1. The defendant's appeal is dismissed.

2. The costs of appeal shall be borne by the Defendant.

Purport of claim and appeal

1...

Reasons

1. Basic facts

A. The Plaintiff et al. is the owner of the instant land.

The defendant owns a F 446 square meters in the city near the land of this case, and operates a telecom.
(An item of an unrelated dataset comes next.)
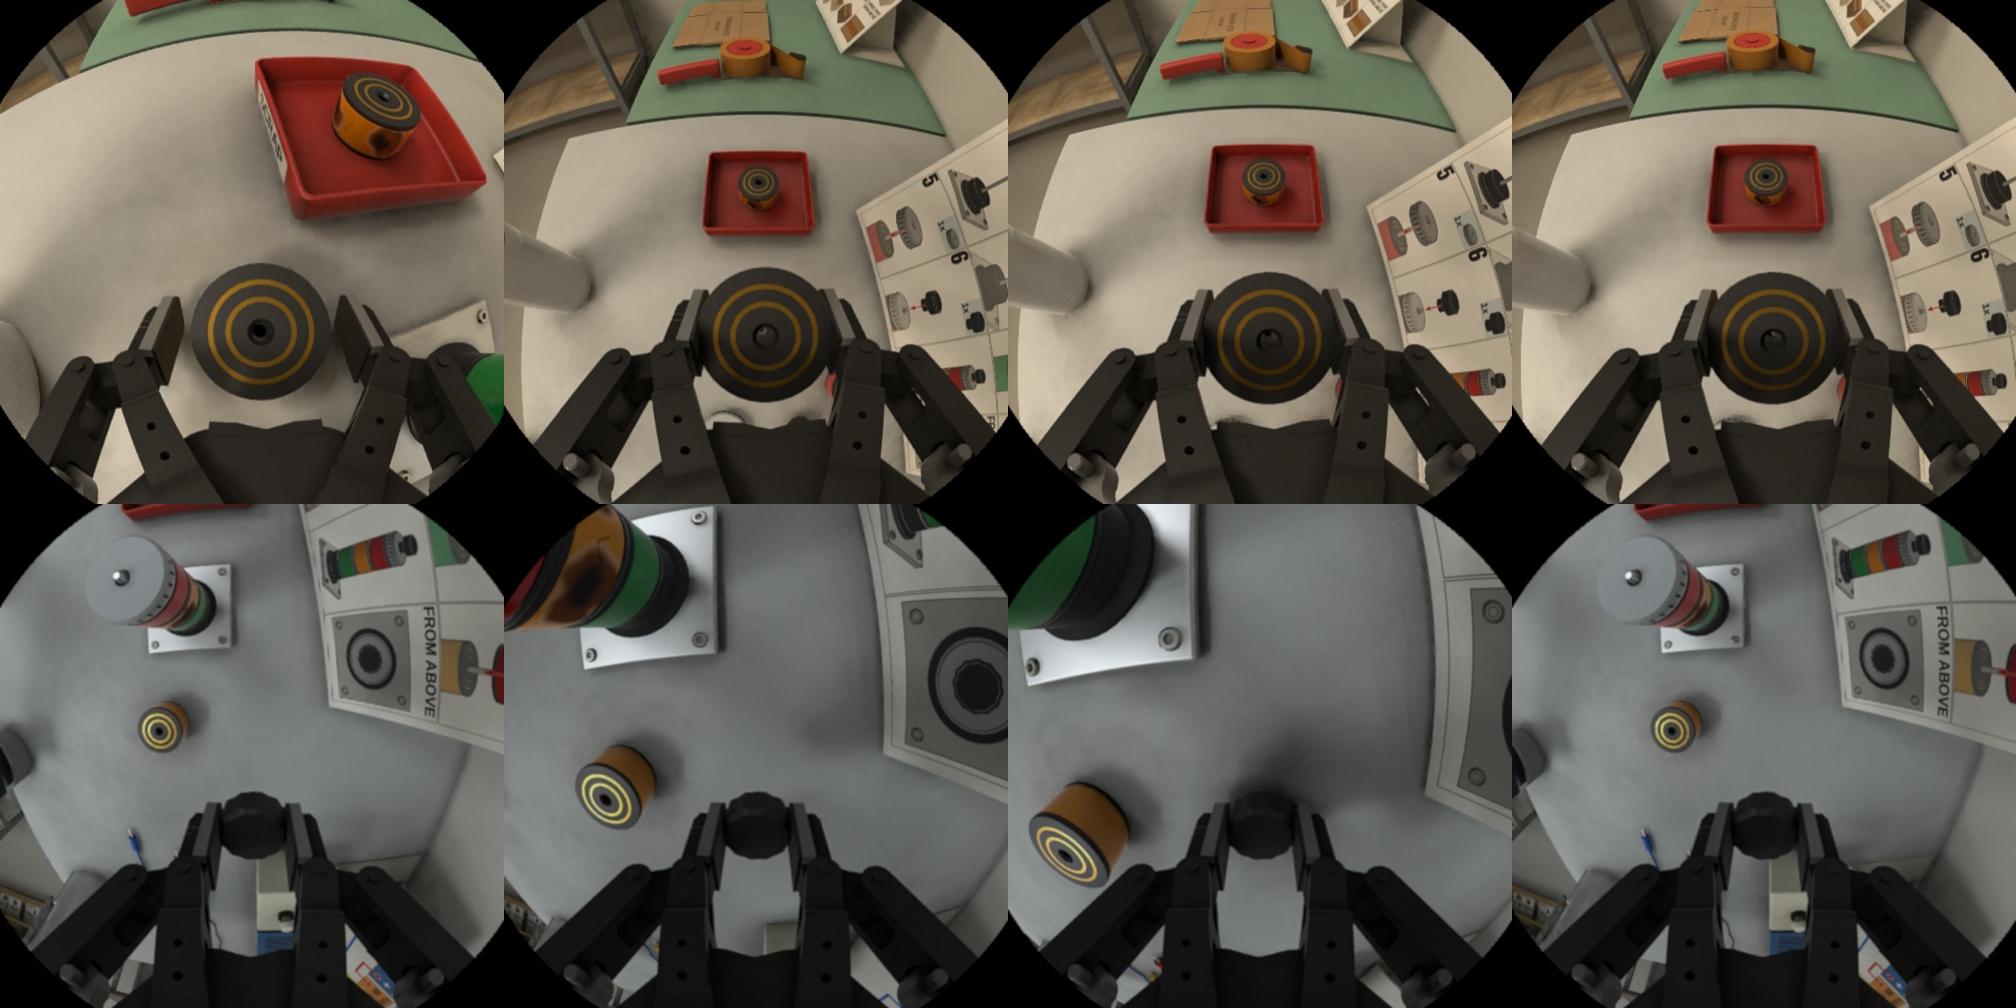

B. On September 2013, the Plaintiff et al. asserted that the Defendant, at the time of entering into the instant lease agreement, did not set the lease term for the land in question to the Defendant and agreed to KRW 200,000 per month that the land in question is the tea at the time of entering into the instant lease agreement, but there is no counter-proof to reverse the said recognition.

c) leased;

(hereinafter “instant lease agreement”). C.

From September 2013 to July 2016, the Defendant paid the following sum of KRW 2,200,000 as follows:

The amount of payment (source) 2013-12-12 400,000 2014-04-04-02 200,000 2014-05-07 2000 2014-19 200,000 2014-06-19 200,000 2014-11-05 200,000 2000 2015-01-28 200,000 200,00 2015-28 200,000 205-05-08 200,000 205-11-30, 2000 20,000 20,000 20,016-01-04 20,000

D. On July 7, 2016, the Plaintiff sent a content-certified mail to the effect that the instant lease contract is terminated without any further notice and accordingly claims the delivery of the instant dispute land, and the content-certified mail reached the Defendant around that time.

However, the defendant did not comply with the above request of the plaintiff.

E. After entering into the instant lease agreement, the Defendant uses the land in question as a parking lot for the telecom to which he/she operates.

[Ground of recognition] Facts without dispute, entry of Gap evidence 1 to 7, purport of the whole pleadings

2. Determination on the cause of the claim

A. According to the facts found in Paragraph 1 of Article 1 of the Claim for Delivery of Land in the instant dispute, the instant lease agreement is concluded by the Defendant on July 20, 2016.